On Tuesday, August 30, Experian Automotive announced the results of its study on auto lending in the second quarter of 2011. The study reported that the rate for subprime new vehicle loans increased by 22.4 percent from 2010, from 18.21 percent to 22.29 percent.

“Even with a tepid economic recovery in the first half of the year, automotive lenders were willing to increase their level of risk,” Experian Automotive Director of Automotive Credit Melinda Zabritski said in a press release. “This was good news for automotive manufacturers, as nearly half of all consumers fall into non-prime, subprime and deep subprime risk categories. Providing loans to these risk tiers opens the market to significantly more prospects.”

The area that saw the greatest increase was in new car loans for borrowers in the highest risk category, deep subprime, which soared 44.1 percent from 1.48 to 2.13 percent. In addition, the average credit score for both new and used auto loan borrowers decreased by an average of 8-10 points and the average time period for loan repayment extended by one month.

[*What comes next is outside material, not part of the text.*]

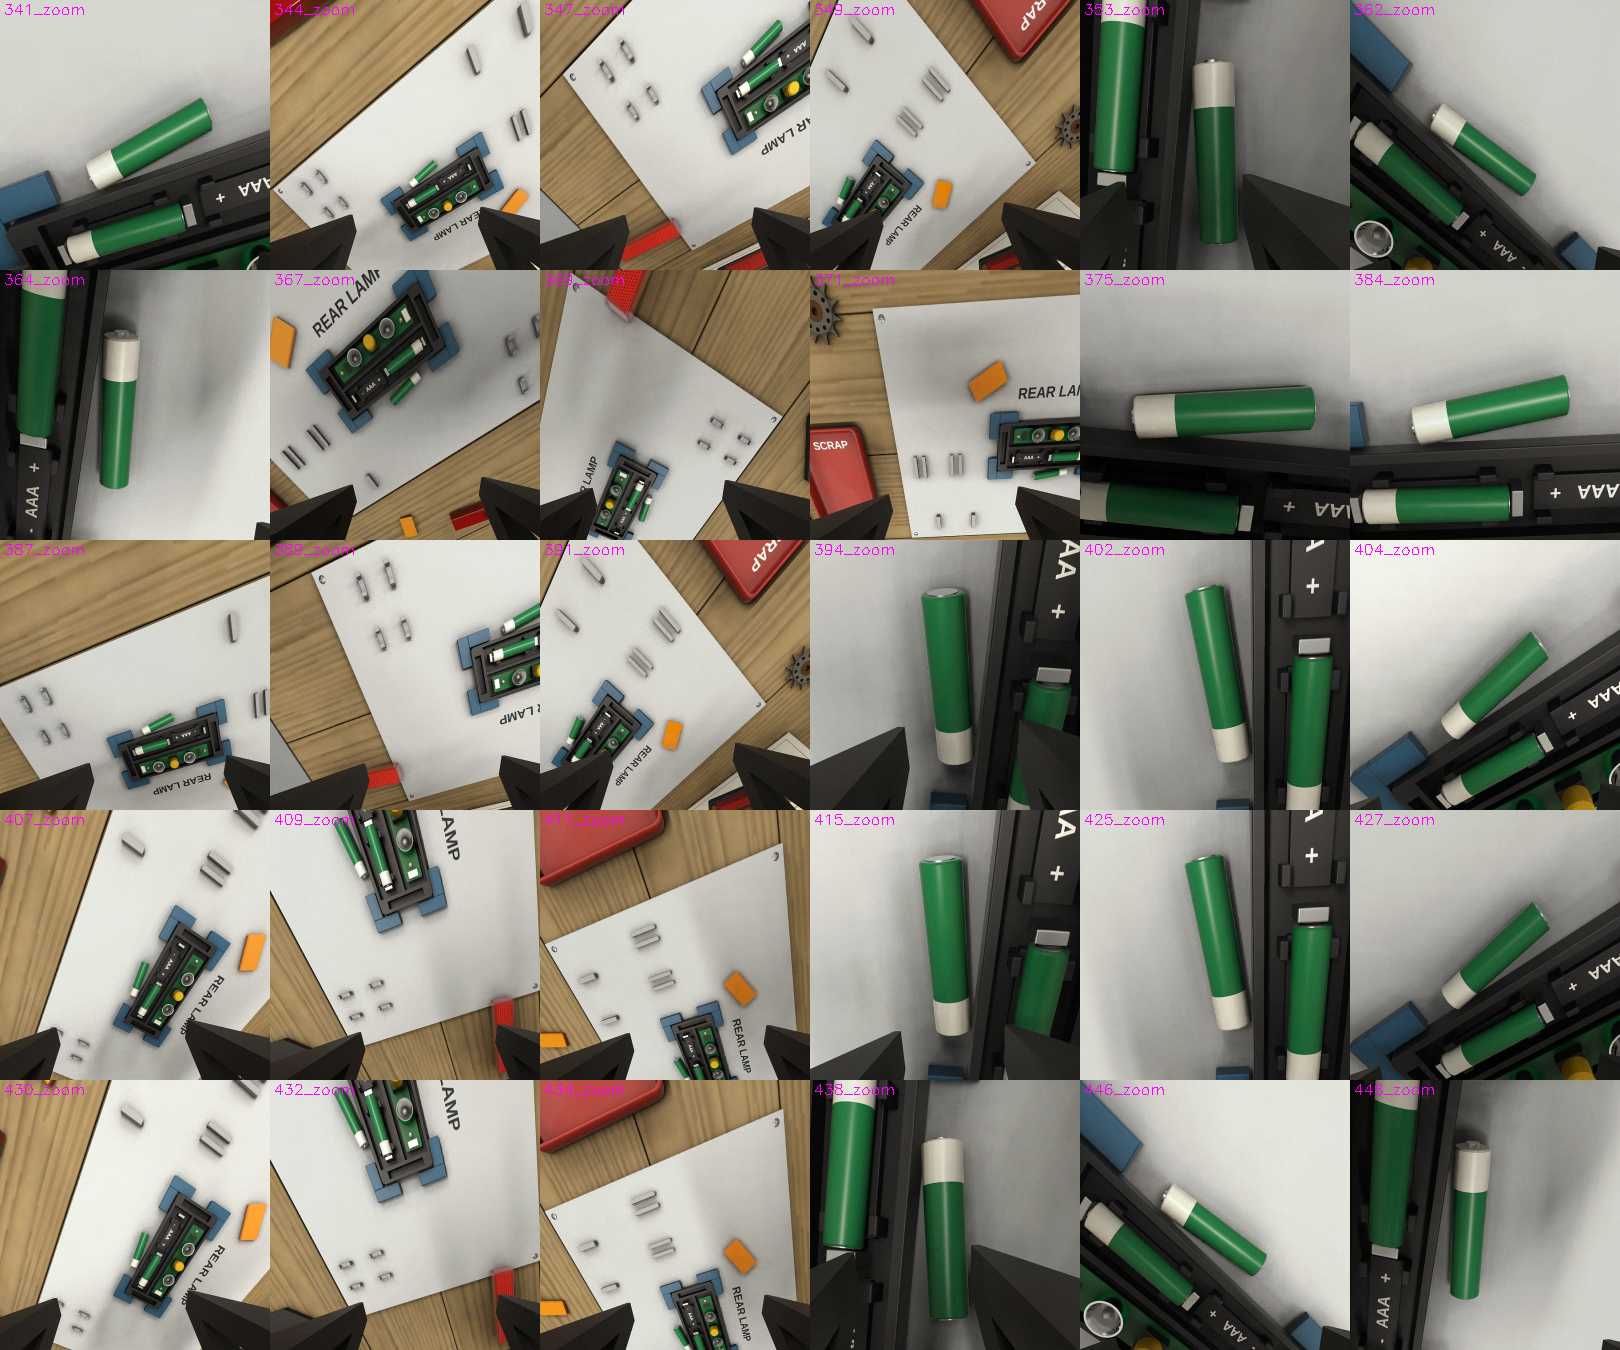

Overall, the total percent of subprime auto loans made in this last quarter was 40.8 percent, up from 37.2 percent at this time last year. In 2007, before the financial crisis, this rate was 46.2 percent.

This recent increase, Experian Automotive experts suggest, marks an increase in the risk lenders are willing to take on auto loans to increase their business – especially in a lagging economy. Some experts also suggest that auto loans are easier to grant to subprime borrowers because repossessing a vehicle is much easier than foreclosing a home.